I’m off the couch and pacing, the only thing that helps temper my racing heart. “That’s a felony. Do you realize that? How could you be so stupid?”
“It wasn’t mine!” he whines. “You have to believe me.”
“I wish I could.” Except experience is a hell of a teacher, and everything we’ve been through to this point tells me he would, in fact, do this. Working in law enforcement, especially in a town as sleepy as Loveless, where drugs are the entertainment of choice among the less savory crowd, I can see it all play out. The dollar signs rack up behind my eyes, like the world’s worst lottery. This is bad. The worst it’s ever been.
And it’s never going to get better. Not for so long as I keep saving him when he’s headed up shit creek at breakneck speed without so much as a plastic spoon for a paddle.
“I’m not paying it. Not this time.” I pause at the glass door to my balcony, gazing out over the swaying palm trees around the pool to try and steady my swimming head. “If you keep going in this direction, you’ll be dead by the time you’re thirty. I’m doing you no favors by saving you from the consequences of your actions, and quite frankly, there’s not much I can do to save you from these. You’ll go to jail, Gage. Might as well aim for time served.”
“Fuck you,” he seethes. The wounded-puppy act drops instantly, and I’m reminded of the time he blackened my eye when I caught him stealing pills from our parent’s medicine cabinet after Dad’s back surgery. The day I truly realized this was not just a young kid messing around, but a man with a serious problem. “If you don’t post bail, I’m calling Dad. He’ll come get me. He’s not a self-righteous asshole like you.”
I hook a hand on the back of my neck, suddenly feeling half my age. I want to volley this problem to our parents. Let them fix it for once, when I’m so weary from doing it for years. But then I think of our mother crying softly while we sat in court for his first misdemeanor, and I blow out a resigned breath.
My baby brother. My responsibility.
“The earliest we can do anything is Monday. You know that.”

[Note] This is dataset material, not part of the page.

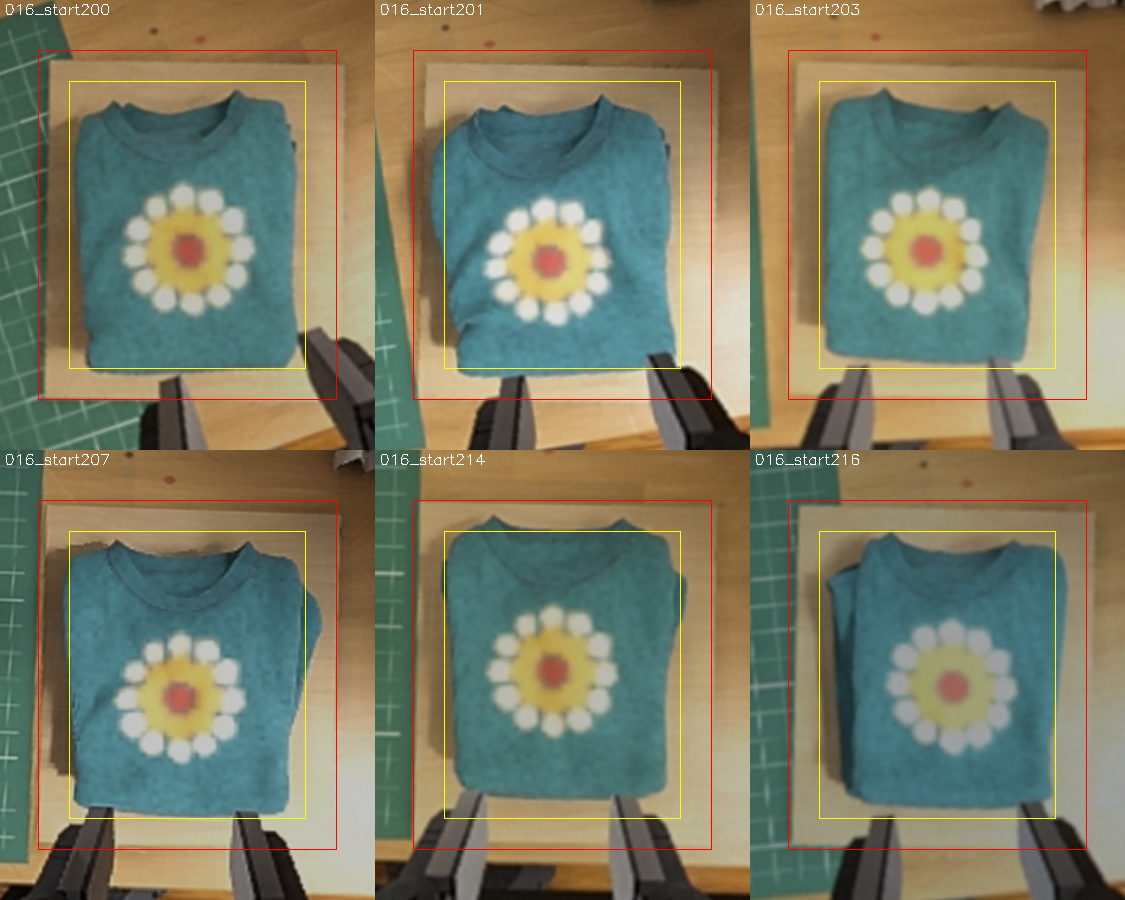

Just like that, we’re friends again. In his mind, at least. “So you’ll get me out first thing?”
“It doesn’t work like that. You’ll have to see the judge for your bail hearing. Only then can I get you out.” My gaze drifts to the rooftop bar on the opposite end of the building, where I can just make out the faraway shimmer of Tess’s blonde hair. “Do you have a place to go after? That isn’t with those guys?”

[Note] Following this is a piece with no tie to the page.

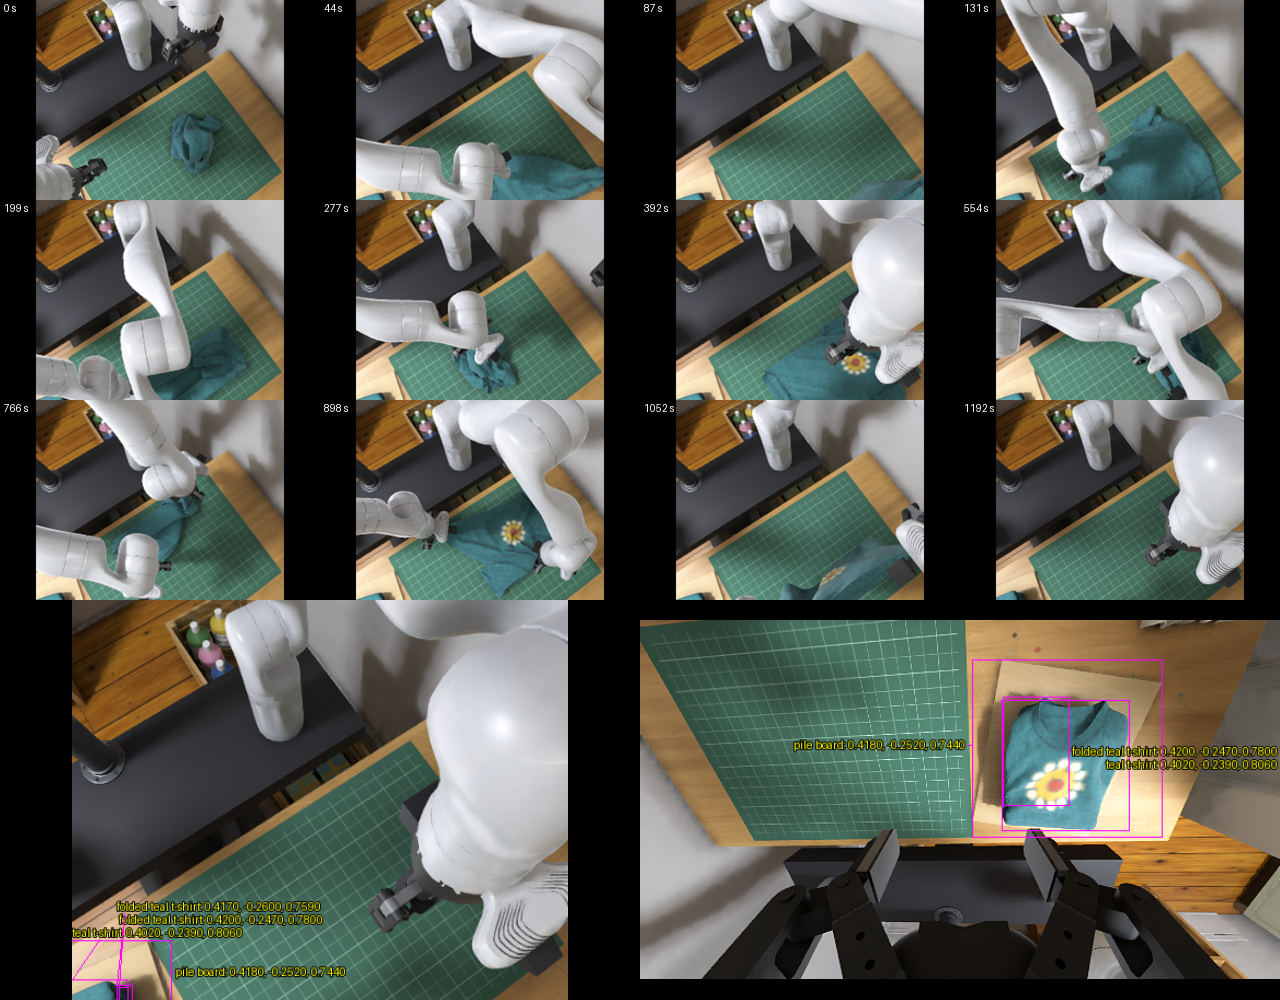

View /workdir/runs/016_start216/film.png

He hesitates, and my heart sinks.
“You can’t go to Mom and Dad’s. That’s an absolute hell no, do you understand?”
“It’s not like you’ll be able to stop me, Kit,” he says pointedly. “They’re my parents, too.”
I bite back a growl. My brain is working overtime, cycling through options. But there’s really only one. I study Tess as best I can from here, as though committing her to memory. How will I explain that I’m leaving? Will she even care at this point? “I’ll be with them. And I will not hesitate to kick your ass if you show up. You may be my brother, but I will not let you bring that shit into their house. Not again.”
His rage seeps through the phone. Silent but so sharp I can feel it lancing my already frayed nerves.
“Whatever, man. You act like you’re so much better than me, but you’re just a prick who couldn’t keep his own wife satisfied at the end of the day. Mom and Dad ain’t much more proud of you than they are of me, huh?”
I close my eyes, shuttering off the world and the emotions his words invite all at once. “I’ll see you on Monday. Okay?”
His response is a guttural curse punctuated by the sound of the phone being slammed into the receiver. I’ve seen inmates do it a thousand times. Imagining my brother in their place has my skin crawling.
My phone lands on the covers with a muted thud. I follow suit, flopping face down into the white comforter. It does nothing to dull the ache now pressing at the backs of my eyes. I feel sick. Terrified. Guilty, for whatever fucking reason. But mostly I feel anxious. Because there’s no going back now. I have to face my parents, like it or not.